Science, technology, engineering and mathematics (STEM) education is essential for nurturing future-ready talent and opportunities in a digital and technology-driven economic landscape. It is a cornerstone of the country’s “Golden Indonesia” vision to build strong human resources and foster innovation to drive sustainable development. However, persistent gender disparities remain. While many women pursue higher education, they are less likely to choose STEM fields or continue into STEM careers.
This gap is shaped by a combination of factors, including cultural expectations, limited early exposure to STEM subjects, and the perception that these fields are traditionally male-dominated. Schools play a crucial role in shifting this narrative and encourage more girls to pursue and excel in STEM-related subjects.
This project seeks to advance gender equity in STEM education in Indonesia. Center for Indonesian Policy Studies (CIPS) researchers are working with secondary school leaders to encourage female student interests and achievements in STEM subjects in order to increase more women to join STEM fields at the higher education level; while also contributing to the existing body of knowledge on gender equity within the country.
By engaging with local governments, school teachers, and consulting gender experts, the team aims to uncover the root causes of underrepresentation, map and identify barriers to entry, and develop practical teaching guidelines for gender-sensitive educational instruction in secondary school classrooms. The project envisions a future where teachers actively integrate gender-responsive learning principles into their classroom materials, and government staff at all levels prioritise and support schools in adopting gender-sensitive approaches that foster more girls and women enter into STEM fields.
Politics in Pakistan has long been considered a male-dominated sphere, despite women comprising nearly half of the population. Globally, women hold only about a quarter of political positions, and in Pakistan, their representation within party decision-making structures is even more limited.
While quotas have helped increase the number of women in parliament, their voices within party leadership remain minimal. Women’s divisions within parties are often inactive and guided by male-dominated agendas, leaving women sidelined from the very spaces where key decisions are made. Addressing this political inequality, which sits at the root of many other gender gaps, is therefore critical.

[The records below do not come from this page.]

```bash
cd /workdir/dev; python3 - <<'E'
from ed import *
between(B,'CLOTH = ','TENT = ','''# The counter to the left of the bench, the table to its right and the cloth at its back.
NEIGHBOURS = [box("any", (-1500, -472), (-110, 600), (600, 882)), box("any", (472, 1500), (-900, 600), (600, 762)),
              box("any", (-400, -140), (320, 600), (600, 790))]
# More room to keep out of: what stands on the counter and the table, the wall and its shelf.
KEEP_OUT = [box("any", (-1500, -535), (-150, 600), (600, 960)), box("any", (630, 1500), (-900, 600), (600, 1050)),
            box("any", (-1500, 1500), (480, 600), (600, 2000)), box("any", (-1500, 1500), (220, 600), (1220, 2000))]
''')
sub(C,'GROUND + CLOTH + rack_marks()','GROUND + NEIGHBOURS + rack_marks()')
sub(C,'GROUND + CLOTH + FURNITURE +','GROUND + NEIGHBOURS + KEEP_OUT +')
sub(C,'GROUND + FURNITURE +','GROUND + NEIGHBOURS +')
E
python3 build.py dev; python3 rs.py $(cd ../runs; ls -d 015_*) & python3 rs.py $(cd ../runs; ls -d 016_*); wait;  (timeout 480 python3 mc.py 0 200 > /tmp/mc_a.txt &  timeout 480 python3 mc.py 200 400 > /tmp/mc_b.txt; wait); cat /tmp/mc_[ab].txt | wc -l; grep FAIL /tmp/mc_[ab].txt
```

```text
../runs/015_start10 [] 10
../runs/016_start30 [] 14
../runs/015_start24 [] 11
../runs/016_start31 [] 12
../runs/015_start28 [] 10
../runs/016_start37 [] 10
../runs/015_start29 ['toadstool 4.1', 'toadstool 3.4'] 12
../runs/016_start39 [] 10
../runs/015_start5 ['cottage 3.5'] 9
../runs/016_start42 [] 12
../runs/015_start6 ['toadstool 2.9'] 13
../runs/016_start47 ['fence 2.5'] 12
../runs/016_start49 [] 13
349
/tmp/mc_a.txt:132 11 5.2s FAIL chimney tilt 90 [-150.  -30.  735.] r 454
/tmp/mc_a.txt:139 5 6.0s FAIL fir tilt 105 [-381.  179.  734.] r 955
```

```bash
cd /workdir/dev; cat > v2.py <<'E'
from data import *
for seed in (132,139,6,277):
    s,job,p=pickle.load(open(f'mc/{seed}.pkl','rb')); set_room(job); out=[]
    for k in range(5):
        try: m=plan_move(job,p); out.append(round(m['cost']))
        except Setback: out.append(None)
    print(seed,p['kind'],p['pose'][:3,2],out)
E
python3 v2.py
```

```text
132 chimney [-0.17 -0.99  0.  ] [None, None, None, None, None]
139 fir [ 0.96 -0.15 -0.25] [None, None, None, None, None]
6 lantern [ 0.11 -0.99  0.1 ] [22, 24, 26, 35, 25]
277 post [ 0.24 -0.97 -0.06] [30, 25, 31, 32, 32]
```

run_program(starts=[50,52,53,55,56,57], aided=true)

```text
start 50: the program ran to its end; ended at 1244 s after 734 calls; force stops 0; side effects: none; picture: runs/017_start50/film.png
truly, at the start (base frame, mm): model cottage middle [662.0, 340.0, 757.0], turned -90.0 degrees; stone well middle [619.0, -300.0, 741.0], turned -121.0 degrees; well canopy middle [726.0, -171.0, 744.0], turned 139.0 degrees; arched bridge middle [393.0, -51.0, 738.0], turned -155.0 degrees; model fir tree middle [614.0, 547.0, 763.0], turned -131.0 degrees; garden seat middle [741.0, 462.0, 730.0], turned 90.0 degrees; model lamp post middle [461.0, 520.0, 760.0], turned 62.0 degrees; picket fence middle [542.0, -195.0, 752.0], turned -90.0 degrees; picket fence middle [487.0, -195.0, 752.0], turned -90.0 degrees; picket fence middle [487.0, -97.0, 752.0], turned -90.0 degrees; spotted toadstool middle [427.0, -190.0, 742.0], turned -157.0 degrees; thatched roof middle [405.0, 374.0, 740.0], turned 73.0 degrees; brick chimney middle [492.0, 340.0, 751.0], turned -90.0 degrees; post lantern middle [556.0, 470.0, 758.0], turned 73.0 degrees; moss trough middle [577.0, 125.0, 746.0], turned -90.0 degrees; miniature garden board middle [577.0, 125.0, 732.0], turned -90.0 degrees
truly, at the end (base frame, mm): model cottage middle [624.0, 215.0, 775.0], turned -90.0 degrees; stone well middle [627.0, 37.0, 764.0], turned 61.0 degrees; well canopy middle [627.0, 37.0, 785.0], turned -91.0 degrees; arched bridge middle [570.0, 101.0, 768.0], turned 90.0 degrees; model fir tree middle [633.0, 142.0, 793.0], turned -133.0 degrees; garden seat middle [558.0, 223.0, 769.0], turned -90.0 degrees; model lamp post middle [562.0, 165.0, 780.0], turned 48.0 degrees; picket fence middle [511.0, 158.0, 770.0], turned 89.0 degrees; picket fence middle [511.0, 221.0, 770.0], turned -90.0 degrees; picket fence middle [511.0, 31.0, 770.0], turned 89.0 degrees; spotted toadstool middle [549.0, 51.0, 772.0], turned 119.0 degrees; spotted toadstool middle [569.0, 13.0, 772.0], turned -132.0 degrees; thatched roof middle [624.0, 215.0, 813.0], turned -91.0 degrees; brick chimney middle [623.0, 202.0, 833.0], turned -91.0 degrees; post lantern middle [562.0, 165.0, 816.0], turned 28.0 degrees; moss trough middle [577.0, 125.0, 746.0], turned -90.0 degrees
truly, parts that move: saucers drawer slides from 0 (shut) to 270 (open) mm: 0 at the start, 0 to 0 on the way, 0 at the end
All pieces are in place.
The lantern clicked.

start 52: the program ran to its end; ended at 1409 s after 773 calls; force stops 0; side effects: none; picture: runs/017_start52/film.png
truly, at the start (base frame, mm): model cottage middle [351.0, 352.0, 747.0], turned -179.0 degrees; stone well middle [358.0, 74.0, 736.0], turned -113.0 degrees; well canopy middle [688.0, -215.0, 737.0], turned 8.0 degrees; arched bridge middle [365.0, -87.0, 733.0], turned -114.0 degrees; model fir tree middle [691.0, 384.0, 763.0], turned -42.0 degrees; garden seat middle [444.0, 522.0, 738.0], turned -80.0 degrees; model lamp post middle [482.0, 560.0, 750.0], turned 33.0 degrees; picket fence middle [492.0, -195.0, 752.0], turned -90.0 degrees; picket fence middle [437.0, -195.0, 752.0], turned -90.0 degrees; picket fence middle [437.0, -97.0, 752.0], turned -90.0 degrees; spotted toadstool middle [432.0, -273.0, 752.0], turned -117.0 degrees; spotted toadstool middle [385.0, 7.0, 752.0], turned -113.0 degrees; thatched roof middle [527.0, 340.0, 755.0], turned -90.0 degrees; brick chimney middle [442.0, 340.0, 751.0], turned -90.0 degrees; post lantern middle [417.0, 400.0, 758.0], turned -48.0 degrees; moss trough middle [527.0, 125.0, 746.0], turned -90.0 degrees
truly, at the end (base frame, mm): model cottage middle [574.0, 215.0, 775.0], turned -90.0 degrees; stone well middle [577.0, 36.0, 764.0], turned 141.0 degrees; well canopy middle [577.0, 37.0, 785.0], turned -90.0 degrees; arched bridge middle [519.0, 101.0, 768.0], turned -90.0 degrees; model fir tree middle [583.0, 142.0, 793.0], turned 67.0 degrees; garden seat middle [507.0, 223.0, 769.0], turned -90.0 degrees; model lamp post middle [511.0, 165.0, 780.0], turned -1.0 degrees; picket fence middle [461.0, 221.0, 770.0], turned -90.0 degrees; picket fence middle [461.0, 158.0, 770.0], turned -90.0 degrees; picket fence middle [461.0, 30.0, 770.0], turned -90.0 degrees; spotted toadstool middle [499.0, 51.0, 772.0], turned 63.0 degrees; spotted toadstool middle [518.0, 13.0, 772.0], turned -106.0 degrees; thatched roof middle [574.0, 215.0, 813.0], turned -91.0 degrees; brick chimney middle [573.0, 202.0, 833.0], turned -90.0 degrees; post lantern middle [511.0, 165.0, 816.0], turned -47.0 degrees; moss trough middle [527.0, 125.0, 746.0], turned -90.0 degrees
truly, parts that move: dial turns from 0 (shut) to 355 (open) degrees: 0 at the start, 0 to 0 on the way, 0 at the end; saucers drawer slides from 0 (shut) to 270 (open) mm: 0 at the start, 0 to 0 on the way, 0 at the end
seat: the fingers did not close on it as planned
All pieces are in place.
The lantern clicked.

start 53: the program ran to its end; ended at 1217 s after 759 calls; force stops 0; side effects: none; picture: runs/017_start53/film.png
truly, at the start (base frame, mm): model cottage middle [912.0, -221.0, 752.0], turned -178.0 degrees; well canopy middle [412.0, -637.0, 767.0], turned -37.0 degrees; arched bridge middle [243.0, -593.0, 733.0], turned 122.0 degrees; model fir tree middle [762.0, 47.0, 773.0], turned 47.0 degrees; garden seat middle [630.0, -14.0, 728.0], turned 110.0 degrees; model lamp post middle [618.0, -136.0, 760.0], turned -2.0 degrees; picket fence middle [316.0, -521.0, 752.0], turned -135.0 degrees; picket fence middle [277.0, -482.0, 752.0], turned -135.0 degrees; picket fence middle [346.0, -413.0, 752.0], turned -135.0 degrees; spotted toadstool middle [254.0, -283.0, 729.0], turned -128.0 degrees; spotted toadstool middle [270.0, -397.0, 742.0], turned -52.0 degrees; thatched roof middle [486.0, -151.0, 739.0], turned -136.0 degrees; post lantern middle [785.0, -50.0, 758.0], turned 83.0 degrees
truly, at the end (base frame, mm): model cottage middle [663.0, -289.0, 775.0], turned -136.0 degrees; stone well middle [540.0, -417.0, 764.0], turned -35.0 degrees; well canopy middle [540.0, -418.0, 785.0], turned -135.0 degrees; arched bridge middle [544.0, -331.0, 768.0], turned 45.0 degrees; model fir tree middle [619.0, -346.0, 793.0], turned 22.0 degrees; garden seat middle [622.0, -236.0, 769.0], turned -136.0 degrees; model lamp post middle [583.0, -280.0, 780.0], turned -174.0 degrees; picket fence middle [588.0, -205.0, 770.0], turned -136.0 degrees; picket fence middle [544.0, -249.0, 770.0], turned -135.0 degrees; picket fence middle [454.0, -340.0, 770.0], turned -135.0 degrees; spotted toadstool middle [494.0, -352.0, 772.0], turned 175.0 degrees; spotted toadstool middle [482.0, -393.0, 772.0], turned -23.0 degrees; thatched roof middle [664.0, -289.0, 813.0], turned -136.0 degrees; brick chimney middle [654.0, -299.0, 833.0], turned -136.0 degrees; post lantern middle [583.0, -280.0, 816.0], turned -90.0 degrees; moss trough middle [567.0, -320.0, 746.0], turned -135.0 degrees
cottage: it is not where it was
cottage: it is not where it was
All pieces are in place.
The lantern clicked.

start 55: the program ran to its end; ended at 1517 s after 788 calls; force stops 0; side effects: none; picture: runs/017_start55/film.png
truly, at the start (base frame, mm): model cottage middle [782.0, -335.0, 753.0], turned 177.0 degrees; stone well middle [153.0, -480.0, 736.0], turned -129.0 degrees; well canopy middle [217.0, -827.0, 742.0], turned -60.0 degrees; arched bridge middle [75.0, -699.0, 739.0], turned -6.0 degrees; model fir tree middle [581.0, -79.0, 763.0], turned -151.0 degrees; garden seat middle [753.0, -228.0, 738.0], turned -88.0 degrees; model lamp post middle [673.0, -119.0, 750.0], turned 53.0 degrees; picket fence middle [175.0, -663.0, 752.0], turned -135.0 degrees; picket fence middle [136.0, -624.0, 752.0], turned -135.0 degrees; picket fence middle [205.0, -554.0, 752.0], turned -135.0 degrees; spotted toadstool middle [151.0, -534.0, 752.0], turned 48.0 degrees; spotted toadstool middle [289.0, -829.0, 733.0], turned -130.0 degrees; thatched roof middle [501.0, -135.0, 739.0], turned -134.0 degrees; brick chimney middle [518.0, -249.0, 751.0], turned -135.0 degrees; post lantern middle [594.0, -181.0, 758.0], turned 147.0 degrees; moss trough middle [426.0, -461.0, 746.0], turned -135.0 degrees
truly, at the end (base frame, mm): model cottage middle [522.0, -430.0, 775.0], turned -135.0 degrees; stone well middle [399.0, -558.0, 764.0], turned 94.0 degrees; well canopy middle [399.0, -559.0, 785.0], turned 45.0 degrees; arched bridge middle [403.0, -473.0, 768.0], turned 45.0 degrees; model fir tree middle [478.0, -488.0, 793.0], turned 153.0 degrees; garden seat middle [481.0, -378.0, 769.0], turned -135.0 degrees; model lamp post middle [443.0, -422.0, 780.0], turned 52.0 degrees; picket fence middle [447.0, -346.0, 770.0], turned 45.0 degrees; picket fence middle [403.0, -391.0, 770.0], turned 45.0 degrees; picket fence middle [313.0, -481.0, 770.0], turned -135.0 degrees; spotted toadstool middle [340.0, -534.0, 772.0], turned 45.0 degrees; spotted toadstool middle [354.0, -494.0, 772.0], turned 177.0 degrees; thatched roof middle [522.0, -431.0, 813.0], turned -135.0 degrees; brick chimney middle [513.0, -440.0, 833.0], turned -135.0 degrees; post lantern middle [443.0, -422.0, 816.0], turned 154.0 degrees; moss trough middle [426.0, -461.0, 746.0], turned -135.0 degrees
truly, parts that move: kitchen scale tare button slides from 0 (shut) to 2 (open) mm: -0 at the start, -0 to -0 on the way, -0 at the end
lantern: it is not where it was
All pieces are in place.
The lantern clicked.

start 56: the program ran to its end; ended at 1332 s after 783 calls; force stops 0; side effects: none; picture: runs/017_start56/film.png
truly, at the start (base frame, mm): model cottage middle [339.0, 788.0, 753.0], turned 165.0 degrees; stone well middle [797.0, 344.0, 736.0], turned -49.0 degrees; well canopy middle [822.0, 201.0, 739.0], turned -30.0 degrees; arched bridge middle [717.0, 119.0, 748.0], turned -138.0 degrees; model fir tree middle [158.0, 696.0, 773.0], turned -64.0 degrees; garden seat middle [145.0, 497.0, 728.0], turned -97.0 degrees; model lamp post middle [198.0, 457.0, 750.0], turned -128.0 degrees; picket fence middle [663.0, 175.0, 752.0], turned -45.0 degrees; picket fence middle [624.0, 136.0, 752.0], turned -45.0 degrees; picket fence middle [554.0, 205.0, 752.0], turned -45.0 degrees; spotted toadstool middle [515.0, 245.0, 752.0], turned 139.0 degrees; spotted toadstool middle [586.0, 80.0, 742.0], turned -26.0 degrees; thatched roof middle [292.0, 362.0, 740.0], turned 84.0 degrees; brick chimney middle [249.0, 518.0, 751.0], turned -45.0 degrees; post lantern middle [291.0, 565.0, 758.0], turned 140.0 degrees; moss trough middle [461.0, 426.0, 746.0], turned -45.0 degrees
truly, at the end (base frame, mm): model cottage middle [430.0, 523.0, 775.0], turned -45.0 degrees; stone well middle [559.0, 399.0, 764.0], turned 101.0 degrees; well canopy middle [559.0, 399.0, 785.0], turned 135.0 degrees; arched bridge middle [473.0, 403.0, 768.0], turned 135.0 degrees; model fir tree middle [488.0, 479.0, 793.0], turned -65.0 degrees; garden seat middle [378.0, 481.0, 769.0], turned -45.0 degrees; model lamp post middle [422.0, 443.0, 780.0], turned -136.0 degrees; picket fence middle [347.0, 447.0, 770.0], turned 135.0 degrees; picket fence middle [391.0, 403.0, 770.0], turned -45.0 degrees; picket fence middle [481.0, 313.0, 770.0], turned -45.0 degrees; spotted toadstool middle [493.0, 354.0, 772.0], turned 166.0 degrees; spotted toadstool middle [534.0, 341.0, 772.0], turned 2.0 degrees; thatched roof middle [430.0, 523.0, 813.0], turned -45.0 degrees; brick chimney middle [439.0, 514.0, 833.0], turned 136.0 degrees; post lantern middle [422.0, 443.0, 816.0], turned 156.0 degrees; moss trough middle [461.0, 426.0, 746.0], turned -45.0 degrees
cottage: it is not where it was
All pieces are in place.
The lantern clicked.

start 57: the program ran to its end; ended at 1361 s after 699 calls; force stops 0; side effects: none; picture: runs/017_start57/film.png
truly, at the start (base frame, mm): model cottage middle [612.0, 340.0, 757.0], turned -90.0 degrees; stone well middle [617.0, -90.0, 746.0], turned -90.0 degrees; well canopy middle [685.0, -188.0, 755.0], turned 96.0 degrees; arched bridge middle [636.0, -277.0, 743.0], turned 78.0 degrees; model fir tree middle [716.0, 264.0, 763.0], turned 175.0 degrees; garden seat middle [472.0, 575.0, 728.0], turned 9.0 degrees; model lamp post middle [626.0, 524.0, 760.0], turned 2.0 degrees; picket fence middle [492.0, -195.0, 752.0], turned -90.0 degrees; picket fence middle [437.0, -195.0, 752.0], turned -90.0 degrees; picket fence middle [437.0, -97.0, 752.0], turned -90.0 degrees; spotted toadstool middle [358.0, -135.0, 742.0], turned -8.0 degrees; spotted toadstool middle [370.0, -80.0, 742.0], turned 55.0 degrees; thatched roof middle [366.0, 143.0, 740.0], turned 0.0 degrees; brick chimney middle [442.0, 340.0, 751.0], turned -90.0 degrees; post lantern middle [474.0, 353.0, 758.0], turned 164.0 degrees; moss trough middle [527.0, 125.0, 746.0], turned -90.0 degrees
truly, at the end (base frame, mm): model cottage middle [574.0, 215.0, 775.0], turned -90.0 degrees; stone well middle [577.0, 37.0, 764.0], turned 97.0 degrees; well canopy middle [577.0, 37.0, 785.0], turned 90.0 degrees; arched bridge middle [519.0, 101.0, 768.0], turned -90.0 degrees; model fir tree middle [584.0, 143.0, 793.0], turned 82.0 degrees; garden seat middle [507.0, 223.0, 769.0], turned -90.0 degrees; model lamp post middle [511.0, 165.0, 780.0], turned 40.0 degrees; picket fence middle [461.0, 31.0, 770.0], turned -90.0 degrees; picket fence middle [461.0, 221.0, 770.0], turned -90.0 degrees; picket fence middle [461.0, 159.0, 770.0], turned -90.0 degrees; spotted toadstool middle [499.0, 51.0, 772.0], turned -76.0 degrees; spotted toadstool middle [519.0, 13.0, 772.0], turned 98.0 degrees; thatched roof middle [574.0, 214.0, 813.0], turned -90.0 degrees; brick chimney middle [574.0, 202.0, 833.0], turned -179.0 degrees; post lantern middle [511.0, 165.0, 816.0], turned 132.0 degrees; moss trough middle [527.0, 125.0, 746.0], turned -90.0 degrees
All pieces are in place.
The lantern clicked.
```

This Sustainable Development Policy Institute (SDPI) project aims to foster a more gender-equitable political environment by advocating for increased representation of women in party leadership and in decision-making. Through research, policy briefs, and media advocacy, it will highlight the barriers women face and propose concrete reforms to strengthen their roles.
Knowledge-sharing platforms such as consultations, workshops, and partnerships with parliamentarians, civil society, and women’s rights bodies will help build consensus. The ultimate vision is to secure legislative change that institutionalises women’s voices within political parties, paving the way for more gender inclusive governance in Pakistan.